Über unseren Vertriebspartner Project Ropa haben wir Edward kennengelernt. Er lebt seit anderthalb Jahren auf der Straße in Los Angeles.

Edward benutzt seinen Shelterbag inzwischen seit ein paar Monaten. Er schläft vor einer Kirche gegenüber dem Echo Park. Auf dem Gelände hängen Überwachungskameras, die ihm nachts ein Gefühl von Sicherheit geben. Er ist sehr angetan vom Design des Shelterbags. Edward bleibt dadurch mobil, und das Einzige, was er tragen muss, ist sein Skateboard.

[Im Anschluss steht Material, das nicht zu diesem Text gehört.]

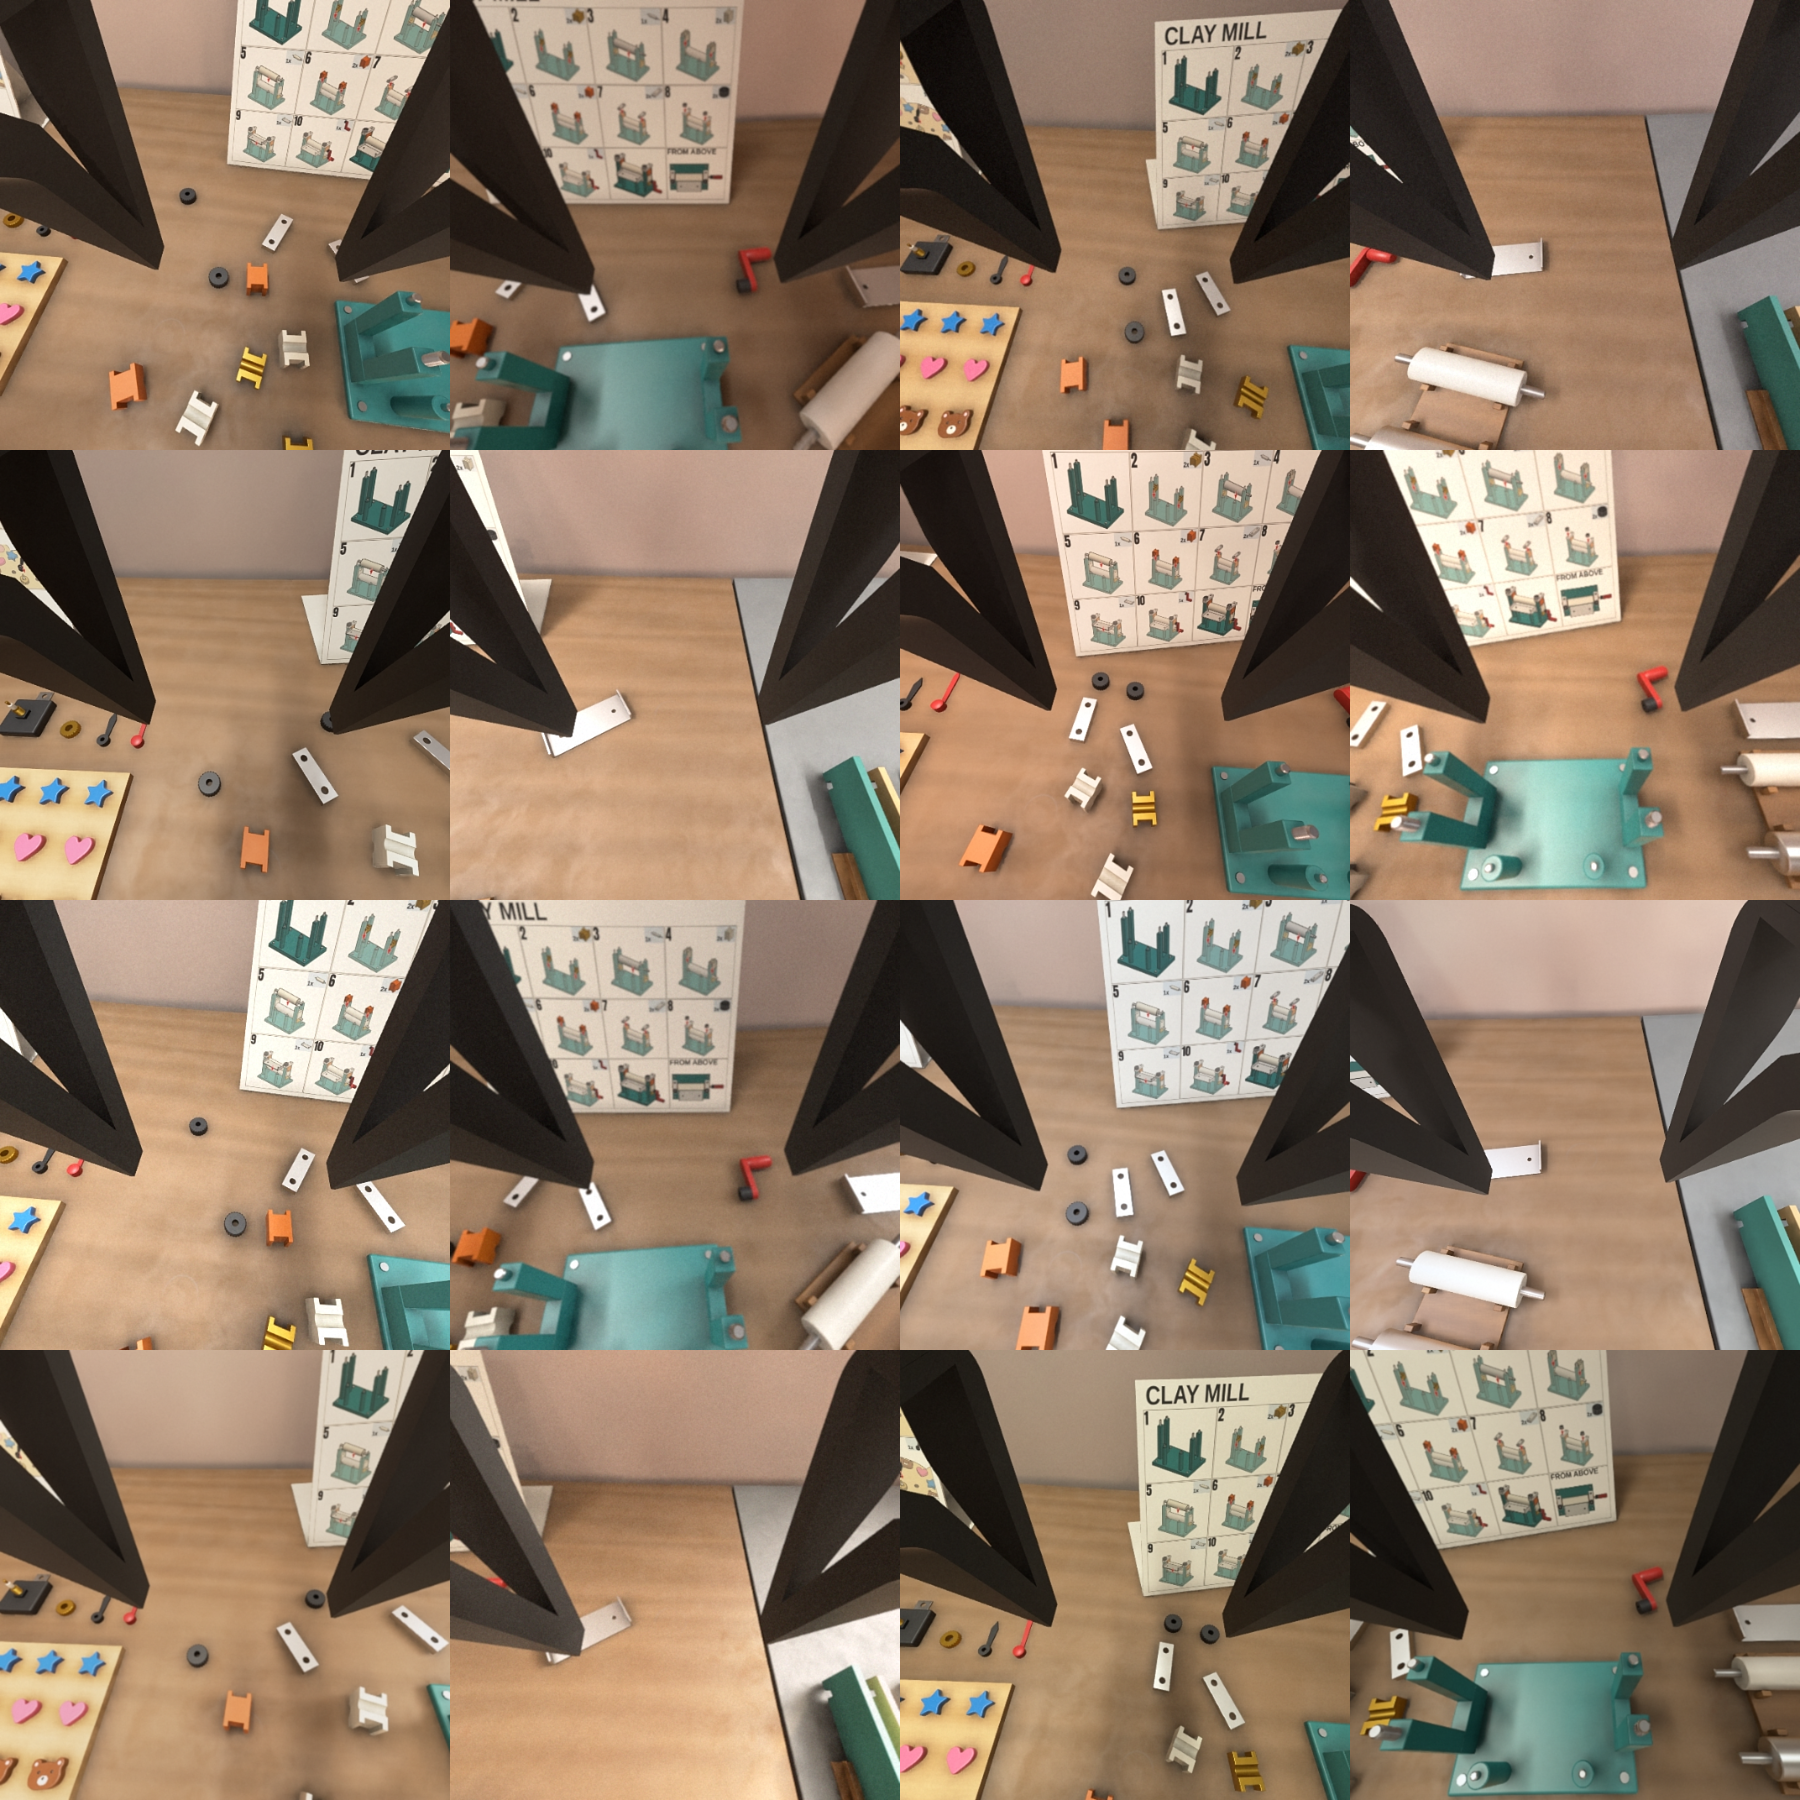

„Der Shelterbag macht einen großen Unterschied im Vergleich zu einem Stück Karton und einer Decke. Jeder versucht, COVID-19 zu überleben. Manche Menschen bleiben drinnen, andere sind draußen. Aber jeder ist ein Mensch, weißt du. Sei einfach nett, das ist alles, was ich tue.“
- Edward -

Mercedes

Als wir Mercedes (Spitzname „Danger“) kennenlernten, reparierte sie gerade ihr zerrissenes Zelt mit Nadel und Faden. In ihrem Zelt lagen weder eine Matratze noch eine Decke. Als wir sie eine Woche zuvor besucht hatten, stand ihr Zelt noch gar nicht. Sie war gerade angekommen, um die Angebote von The ReFresh Spot auf der gegenüberliegenden Straßenseite nutzen zu können. (Dies ist ein Projekt von Homeless Healthcare, das von der Gemeinschaft getragen wird. Es bietet den Bewohnern von Skid Row Zugang zu Toiletten, Duschen, einer Wäscherei und weiteren Dienstleistungen.)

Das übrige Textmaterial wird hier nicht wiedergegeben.